Neural Radiance Fields (NeRF) have emerged as a powerful representation for photorealistic scene synthesis. At its core, NeRF uses a deep neural network to predict color and density at continuous 3D locations, integrating these predictions along rays to render images. While highly expressive, the method is notoriously computationally expensive, as it requires numerous evaluations of a neural network per pixel.

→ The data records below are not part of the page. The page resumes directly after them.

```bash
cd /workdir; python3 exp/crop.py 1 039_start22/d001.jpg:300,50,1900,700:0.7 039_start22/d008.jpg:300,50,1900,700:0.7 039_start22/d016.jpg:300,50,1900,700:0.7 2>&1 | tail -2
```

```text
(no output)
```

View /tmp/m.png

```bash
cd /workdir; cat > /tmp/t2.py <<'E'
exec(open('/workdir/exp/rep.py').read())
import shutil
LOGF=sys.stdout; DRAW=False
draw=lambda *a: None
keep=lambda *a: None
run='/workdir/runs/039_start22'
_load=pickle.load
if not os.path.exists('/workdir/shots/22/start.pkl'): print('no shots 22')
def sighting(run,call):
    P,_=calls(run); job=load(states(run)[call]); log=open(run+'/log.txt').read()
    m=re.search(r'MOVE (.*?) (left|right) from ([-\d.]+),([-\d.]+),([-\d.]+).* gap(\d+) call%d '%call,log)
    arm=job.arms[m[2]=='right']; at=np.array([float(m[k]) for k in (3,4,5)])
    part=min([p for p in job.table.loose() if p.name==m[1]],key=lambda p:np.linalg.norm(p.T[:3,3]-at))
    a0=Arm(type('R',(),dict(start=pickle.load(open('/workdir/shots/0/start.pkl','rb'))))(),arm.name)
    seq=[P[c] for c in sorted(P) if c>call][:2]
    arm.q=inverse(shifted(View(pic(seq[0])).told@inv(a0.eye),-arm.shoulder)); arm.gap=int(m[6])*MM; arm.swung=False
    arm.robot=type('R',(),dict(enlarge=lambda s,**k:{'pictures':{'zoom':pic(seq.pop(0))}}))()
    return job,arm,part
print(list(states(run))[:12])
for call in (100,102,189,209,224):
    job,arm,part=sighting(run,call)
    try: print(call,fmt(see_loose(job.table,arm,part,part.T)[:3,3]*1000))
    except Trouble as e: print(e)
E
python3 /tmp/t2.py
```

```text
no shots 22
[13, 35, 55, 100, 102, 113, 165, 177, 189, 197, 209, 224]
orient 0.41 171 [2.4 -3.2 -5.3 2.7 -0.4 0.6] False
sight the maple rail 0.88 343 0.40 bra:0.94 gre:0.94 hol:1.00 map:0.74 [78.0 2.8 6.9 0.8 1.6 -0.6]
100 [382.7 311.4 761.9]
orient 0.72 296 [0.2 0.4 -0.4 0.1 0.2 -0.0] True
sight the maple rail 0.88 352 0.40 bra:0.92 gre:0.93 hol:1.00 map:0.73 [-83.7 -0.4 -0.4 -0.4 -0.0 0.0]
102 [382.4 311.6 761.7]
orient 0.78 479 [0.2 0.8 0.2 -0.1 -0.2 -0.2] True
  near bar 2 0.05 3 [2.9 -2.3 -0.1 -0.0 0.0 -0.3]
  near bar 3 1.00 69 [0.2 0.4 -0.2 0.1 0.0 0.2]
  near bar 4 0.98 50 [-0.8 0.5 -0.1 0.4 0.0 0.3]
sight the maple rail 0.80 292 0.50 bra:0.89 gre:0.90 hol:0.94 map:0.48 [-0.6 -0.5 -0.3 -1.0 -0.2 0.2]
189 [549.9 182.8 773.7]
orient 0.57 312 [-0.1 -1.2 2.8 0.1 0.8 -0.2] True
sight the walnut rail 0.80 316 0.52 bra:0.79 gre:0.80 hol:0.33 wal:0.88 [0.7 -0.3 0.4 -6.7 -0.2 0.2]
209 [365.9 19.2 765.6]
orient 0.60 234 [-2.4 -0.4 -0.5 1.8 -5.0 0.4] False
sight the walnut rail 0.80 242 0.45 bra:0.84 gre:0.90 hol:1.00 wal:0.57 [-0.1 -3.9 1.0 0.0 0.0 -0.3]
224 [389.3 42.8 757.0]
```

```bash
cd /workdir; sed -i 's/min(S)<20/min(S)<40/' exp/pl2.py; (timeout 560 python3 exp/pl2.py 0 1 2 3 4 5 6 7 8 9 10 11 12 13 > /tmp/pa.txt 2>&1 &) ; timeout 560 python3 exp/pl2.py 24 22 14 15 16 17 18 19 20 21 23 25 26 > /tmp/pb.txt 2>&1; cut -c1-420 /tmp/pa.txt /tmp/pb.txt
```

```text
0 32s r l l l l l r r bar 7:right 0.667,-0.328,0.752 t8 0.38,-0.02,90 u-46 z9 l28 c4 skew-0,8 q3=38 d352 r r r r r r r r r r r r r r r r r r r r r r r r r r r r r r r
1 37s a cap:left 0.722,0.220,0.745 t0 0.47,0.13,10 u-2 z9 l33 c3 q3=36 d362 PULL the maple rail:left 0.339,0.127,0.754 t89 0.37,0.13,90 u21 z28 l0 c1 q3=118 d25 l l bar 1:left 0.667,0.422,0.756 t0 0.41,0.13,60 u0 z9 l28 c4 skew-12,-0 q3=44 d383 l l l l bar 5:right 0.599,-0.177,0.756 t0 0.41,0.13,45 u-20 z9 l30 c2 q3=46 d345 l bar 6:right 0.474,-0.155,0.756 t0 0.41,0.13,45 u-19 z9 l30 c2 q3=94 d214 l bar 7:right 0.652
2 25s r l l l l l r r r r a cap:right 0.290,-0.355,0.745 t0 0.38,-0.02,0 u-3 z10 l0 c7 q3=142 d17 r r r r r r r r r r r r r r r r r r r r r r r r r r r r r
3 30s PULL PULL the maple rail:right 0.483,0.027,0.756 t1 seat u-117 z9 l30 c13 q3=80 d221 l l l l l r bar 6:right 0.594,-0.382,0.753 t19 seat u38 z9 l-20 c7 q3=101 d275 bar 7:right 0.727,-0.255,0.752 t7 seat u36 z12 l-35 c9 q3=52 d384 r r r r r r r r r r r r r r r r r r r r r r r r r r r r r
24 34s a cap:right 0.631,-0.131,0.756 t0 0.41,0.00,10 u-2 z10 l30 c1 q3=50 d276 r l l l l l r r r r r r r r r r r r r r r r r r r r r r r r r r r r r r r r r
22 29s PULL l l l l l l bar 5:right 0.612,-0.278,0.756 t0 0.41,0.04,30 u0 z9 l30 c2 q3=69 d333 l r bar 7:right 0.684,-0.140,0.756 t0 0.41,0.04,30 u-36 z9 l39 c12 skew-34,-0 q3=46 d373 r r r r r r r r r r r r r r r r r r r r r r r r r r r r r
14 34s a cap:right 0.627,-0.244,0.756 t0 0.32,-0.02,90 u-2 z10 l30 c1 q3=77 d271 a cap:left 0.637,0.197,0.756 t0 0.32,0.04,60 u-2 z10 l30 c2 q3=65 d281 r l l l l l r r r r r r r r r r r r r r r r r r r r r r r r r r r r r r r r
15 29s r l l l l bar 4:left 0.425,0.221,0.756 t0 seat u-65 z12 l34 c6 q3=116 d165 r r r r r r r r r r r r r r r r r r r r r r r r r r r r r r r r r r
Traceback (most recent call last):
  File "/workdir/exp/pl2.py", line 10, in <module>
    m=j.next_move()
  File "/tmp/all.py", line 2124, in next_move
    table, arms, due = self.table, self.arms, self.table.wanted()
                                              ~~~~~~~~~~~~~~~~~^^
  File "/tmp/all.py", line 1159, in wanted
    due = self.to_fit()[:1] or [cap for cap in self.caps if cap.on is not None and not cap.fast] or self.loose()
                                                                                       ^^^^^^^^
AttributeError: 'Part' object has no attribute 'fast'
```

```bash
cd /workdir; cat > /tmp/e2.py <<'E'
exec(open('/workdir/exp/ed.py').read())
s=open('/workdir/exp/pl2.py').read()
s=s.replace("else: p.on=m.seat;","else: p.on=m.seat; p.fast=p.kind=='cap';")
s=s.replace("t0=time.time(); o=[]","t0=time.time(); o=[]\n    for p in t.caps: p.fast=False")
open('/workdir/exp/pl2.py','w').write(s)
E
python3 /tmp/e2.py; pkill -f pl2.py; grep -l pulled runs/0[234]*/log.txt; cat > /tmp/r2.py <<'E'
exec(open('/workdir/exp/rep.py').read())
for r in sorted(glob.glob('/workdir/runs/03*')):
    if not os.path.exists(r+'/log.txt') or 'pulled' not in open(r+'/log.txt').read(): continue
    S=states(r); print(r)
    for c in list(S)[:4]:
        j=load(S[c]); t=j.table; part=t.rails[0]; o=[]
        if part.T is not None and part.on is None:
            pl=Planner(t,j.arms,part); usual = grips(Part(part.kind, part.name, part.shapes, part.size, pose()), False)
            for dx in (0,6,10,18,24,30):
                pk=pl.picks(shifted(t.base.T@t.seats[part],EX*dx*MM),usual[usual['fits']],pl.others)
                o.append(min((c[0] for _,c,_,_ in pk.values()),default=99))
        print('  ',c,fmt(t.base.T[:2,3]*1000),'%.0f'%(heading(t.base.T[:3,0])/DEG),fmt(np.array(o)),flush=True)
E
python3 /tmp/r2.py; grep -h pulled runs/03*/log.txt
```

Our approach leverages the inherent parallelism in NeRF's rendering process:

• Pixel Independence: The ray integration for each pixel can be computed independently.
• Batch Processing: Evaluations of the neural network can be grouped and processed in parallel.
• Volumetric Integration: The numerical integration over many sample points along each ray lends itself to both data-parallel and task-parallel strategies.

The Challenge

The primary challenges of this project include:

• Load Balancing and Scheduling: Managing uneven workloads that arise from the varying complexity of scenes and ray sampling densities.
• Memory Management and Data Locality: Efficiently handling large volumes of data and ensuring that the memory access patterns (especially for the neural network's weight matrices and input data) exploit cache locality and parallel hardware.
• Integration of Multiple Parallel Models: Developing a consistent design that can operate on both CPU (using multi-threading and OpenMP) and GPU (using CUDA), and effectively comparing their performance.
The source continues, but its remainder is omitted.